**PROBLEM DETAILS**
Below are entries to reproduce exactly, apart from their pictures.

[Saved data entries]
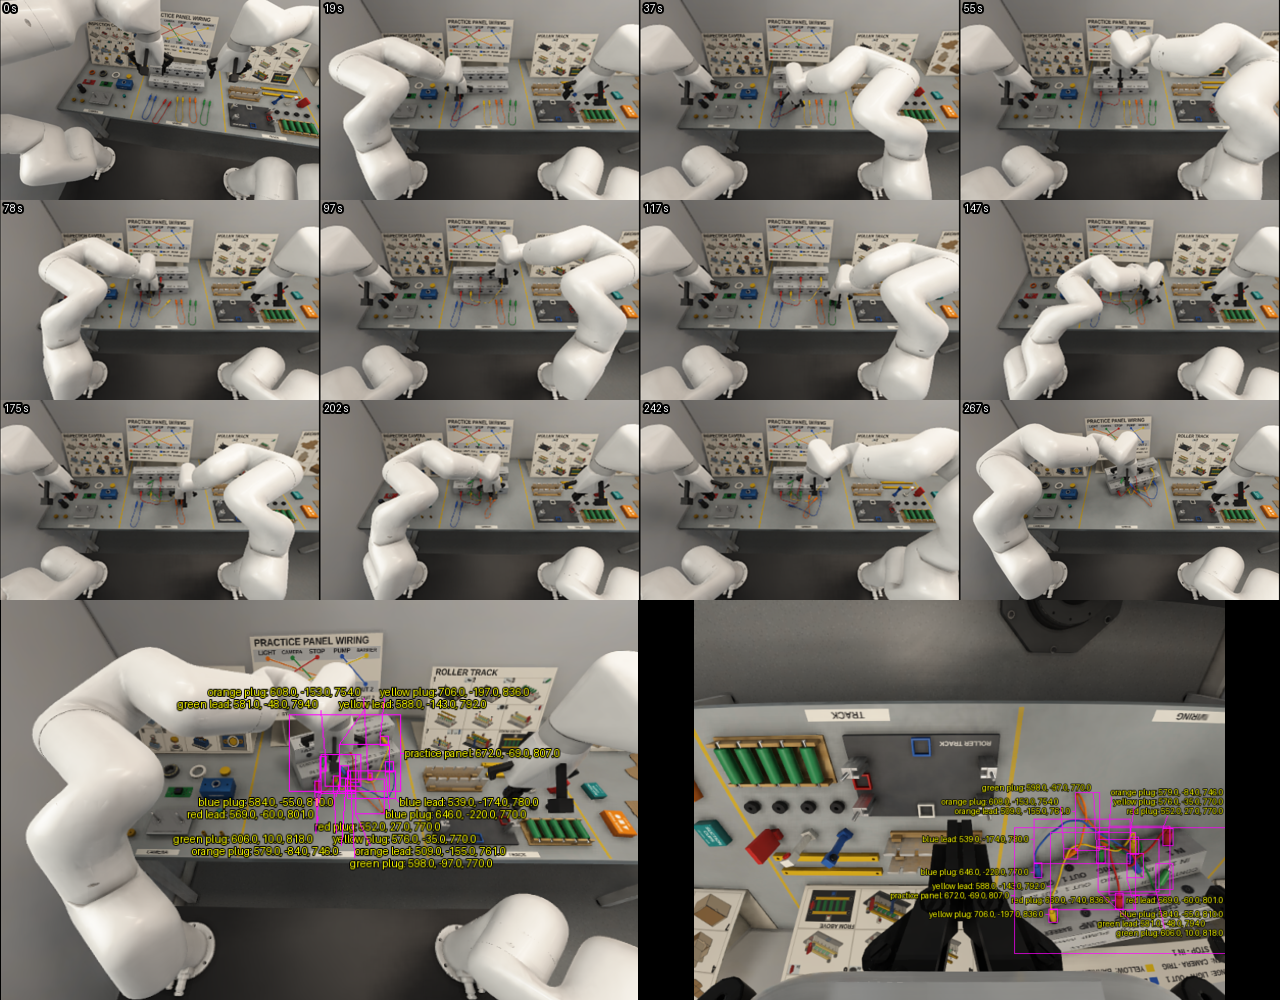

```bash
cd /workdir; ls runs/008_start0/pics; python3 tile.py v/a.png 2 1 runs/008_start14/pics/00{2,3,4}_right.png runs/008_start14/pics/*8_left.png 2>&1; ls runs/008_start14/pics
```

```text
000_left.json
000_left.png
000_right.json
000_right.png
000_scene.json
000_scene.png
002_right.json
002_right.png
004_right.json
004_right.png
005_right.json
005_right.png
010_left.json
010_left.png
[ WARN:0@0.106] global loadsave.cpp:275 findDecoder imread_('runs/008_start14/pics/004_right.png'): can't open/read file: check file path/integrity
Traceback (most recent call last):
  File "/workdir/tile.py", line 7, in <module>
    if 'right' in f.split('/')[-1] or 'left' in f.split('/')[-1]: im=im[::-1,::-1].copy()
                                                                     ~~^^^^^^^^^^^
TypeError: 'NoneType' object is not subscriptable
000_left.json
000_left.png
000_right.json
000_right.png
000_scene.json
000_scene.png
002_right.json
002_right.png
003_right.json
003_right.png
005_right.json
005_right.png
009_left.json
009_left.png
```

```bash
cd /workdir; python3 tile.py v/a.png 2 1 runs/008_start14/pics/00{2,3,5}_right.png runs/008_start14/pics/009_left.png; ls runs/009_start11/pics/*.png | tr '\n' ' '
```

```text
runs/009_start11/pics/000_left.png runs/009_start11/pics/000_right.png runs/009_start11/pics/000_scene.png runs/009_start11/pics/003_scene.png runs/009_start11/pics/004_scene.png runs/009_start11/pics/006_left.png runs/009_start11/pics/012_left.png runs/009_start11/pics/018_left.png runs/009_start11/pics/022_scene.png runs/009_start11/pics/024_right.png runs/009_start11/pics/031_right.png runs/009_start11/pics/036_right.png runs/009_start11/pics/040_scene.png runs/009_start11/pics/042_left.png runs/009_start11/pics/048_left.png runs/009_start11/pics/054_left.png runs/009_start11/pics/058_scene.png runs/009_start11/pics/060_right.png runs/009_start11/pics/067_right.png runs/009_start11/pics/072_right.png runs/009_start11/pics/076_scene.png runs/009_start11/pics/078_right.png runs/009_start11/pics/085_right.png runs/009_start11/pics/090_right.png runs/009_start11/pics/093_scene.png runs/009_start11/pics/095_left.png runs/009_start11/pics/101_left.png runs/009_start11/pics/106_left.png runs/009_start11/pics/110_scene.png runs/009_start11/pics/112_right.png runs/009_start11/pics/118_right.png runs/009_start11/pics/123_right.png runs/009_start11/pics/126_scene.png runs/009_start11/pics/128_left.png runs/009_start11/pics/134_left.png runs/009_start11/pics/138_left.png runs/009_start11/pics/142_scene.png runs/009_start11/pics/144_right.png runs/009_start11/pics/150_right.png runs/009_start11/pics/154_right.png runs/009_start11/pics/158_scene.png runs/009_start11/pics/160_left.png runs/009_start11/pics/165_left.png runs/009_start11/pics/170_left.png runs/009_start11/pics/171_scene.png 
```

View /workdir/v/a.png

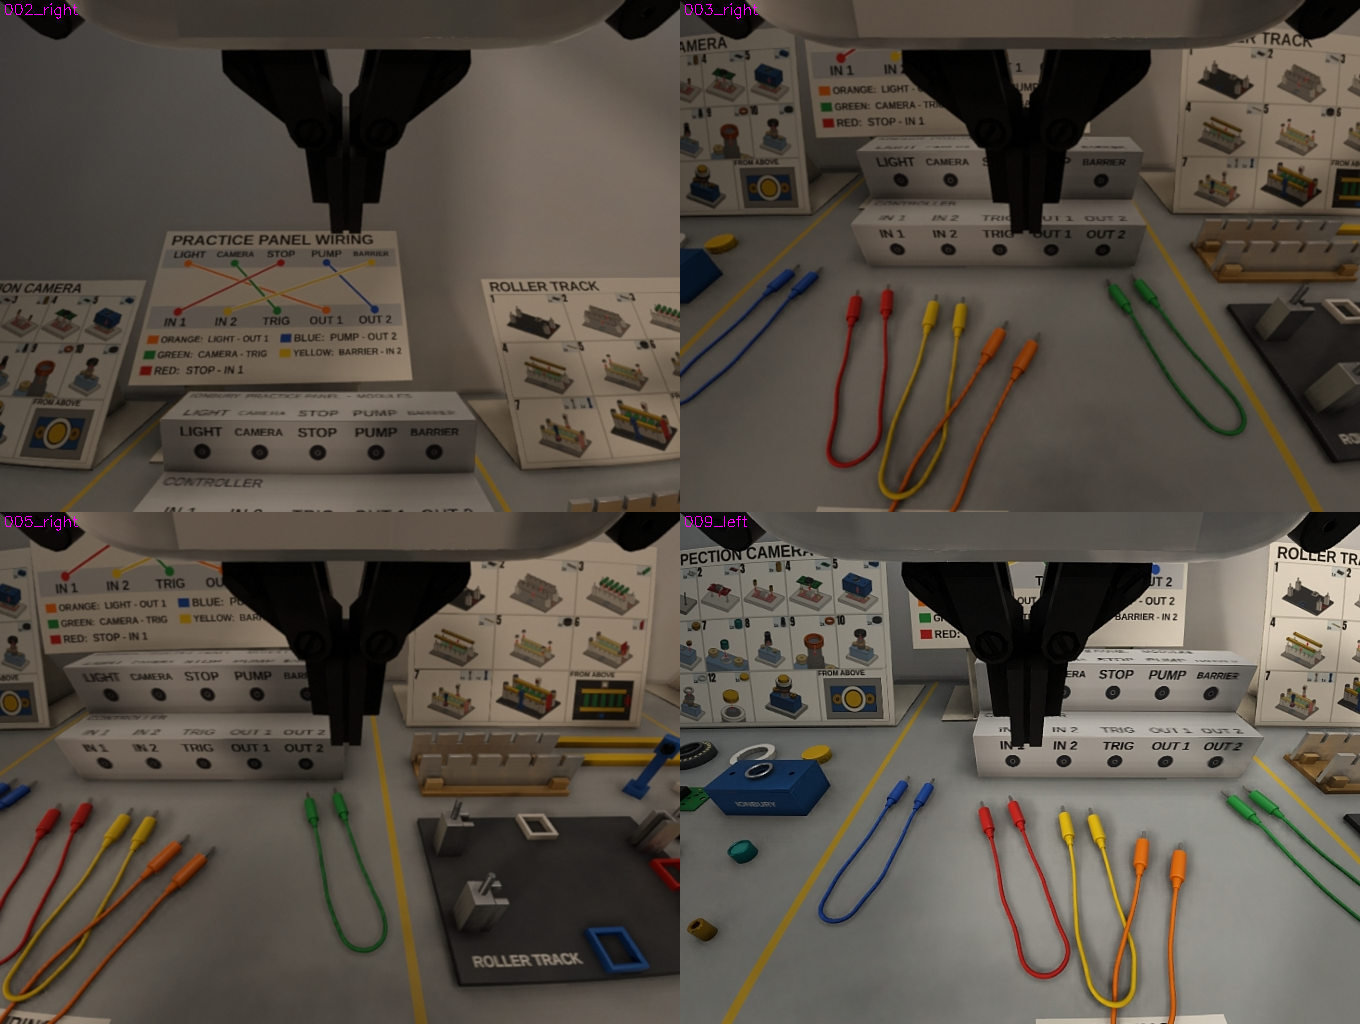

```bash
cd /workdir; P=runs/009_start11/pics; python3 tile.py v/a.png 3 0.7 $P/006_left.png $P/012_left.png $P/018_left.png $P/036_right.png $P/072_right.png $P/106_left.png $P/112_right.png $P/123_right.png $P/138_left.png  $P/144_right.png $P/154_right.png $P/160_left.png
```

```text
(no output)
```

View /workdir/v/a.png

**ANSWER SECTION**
```bash
cd /workdir; ls runs/008_start0/pics; python3 tile.py v/a.png 2 1 runs/008_start14/pics/00{2,3,4}_right.png runs/008_start14/pics/*8_left.png 2>&1; ls runs/008_start14/pics
```

```text
000_left.json
000_left.png
000_right.json
000_right.png
000_scene.json
000_scene.png
002_right.json
002_right.png
004_right.json
004_right.png
005_right.json
005_right.png
010_left.json
010_left.png
[ WARN:0@0.106] global loadsave.cpp:275 findDecoder imread_('runs/008_start14/pics/004_right.png'): can't open/read file: check file path/integrity
Traceback (most recent call last):
  File "/workdir/tile.py", line 7, in <module>
    if 'right' in f.split('/')[-1] or 'left' in f.split('/')[-1]: im=im[::-1,::-1].copy()
                                                                     ~~^^^^^^^^^^^
TypeError: 'NoneType' object is not subscriptable
000_left.json
000_left.png
000_right.json
000_right.png
000_scene.json
000_scene.png
002_right.json
002_right.png
003_right.json
003_right.png
005_right.json
005_right.png
009_left.json
009_left.png
```

```bash
cd /workdir; python3 tile.py v/a.png 2 1 runs/008_start14/pics/00{2,3,5}_right.png runs/008_start14/pics/009_left.png; ls runs/009_start11/pics/*.png | tr '\n' ' '
```

```text
runs/009_start11/pics/000_left.png runs/009_start11/pics/000_right.png runs/009_start11/pics/000_scene.png runs/009_start11/pics/003_scene.png runs/009_start11/pics/004_scene.png runs/009_start11/pics/006_left.png runs/009_start11/pics/012_left.png runs/009_start11/pics/018_left.png runs/009_start11/pics/022_scene.png runs/009_start11/pics/024_right.png runs/009_start11/pics/031_right.png runs/009_start11/pics/036_right.png runs/009_start11/pics/040_scene.png runs/009_start11/pics/042_left.png runs/009_start11/pics/048_left.png runs/009_start11/pics/054_left.png runs/009_start11/pics/058_scene.png runs/009_start11/pics/060_right.png runs/009_start11/pics/067_right.png runs/009_start11/pics/072_right.png runs/009_start11/pics/076_scene.png runs/009_start11/pics/078_right.png runs/009_start11/pics/085_right.png runs/009_start11/pics/090_right.png runs/009_start11/pics/093_scene.png runs/009_start11/pics/095_left.png runs/009_start11/pics/101_left.png runs/009_start11/pics/106_left.png runs/009_start11/pics/110_scene.png runs/009_start11/pics/112_right.png runs/009_start11/pics/118_right.png runs/009_start11/pics/123_right.png runs/009_start11/pics/126_scene.png runs/009_start11/pics/128_left.png runs/009_start11/pics/134_left.png runs/009_start11/pics/138_left.png runs/009_start11/pics/142_scene.png runs/009_start11/pics/144_right.png runs/009_start11/pics/150_right.png runs/009_start11/pics/154_right.png runs/009_start11/pics/158_scene.png runs/009_start11/pics/160_left.png runs/009_start11/pics/165_left.png runs/009_start11/pics/170_left.png runs/009_start11/pics/171_scene.png 
```

View /workdir/v/a.png


```bash
cd /workdir; P=runs/009_start11/pics; python3 tile.py v/a.png 3 0.7 $P/006_left.png $P/012_left.png $P/018_left.png $P/036_right.png $P/072_right.png $P/106_left.png $P/112_right.png $P/123_right.png $P/138_left.png  $P/144_right.png $P/154_right.png $P/160_left.png
```

```text
(no output)
```

View /workdir/v/a.png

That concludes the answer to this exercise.